Though Landgraf has been at the ETS helm for five years, he was actually coming back in 2000 to an institution he had served 30 years earlier as associate director of marketing. In the years in between, he headed DuPont Pharmaceuticals Company and, before that, held various executive positions in the health care industry, concentrating on sales and marketing. He sees similarities between the pharmaceutical industry and education. Both deal in intellectual property, both invest in research for present and projected market needs. His career could easily serve as an instructive model. A graduate of Wagner College on Staten Island where he earned a bachelor’s degree in economics and business administration (“I was there on an athletic scholarship”), he was fortunate in falling under the influence of a wonderful teacher. Though he says he wasn’t the very best student, he did go on to get three master’s degrees and to be graduated from the Harvard Business School Advanced Management Program. His move from pharmaceuticals to education was prompted, he says, by a desire “to make a difference” where it counted the most. And that was in education. In particular, he is excited about “closing the achievement gap” between rich and poor, white and nonwhite, which data suggest should be the number-one priority of the nation. How does ETS assist?

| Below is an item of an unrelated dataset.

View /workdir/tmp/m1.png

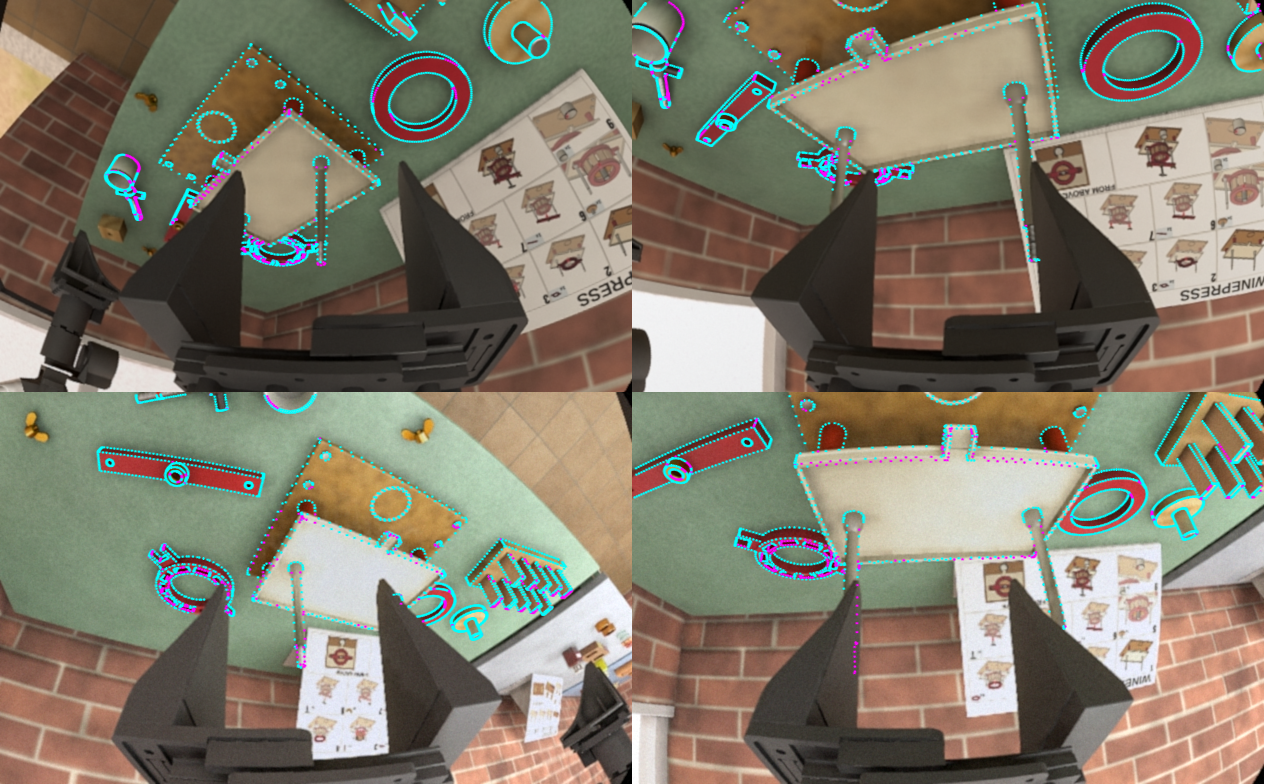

Though students, teachers, school administrators and government officials associate ETS primarily with the SAT, GRE, GMAT, and TOFEL [Test of English as a Foreign Language], the 59-year old nonprofit organization has become a major player in several states over the last few years in also providing diagnostic tools, assessment data, research models, products and consulting services for K-12. Respectfully acknowledging similar businesses, for-profit companies that may offer lower-bids and textbook affiliations, Landgraf notes that ETS is a truly “independent” enterprise, not to mention innovative one. Constantly reviewing new tests with leading academic and psychometric professionals, taking, sometimes, up to 18 months to satisfy criteria for fairness and validity, ETS has been moving not only to design tests in accord with state curricula but to have an effect on curricula by way of publicizing test results and, through ETS-sponsored conferences and intervention and information workshops, providing advice on how best to initiate and legislate for reform.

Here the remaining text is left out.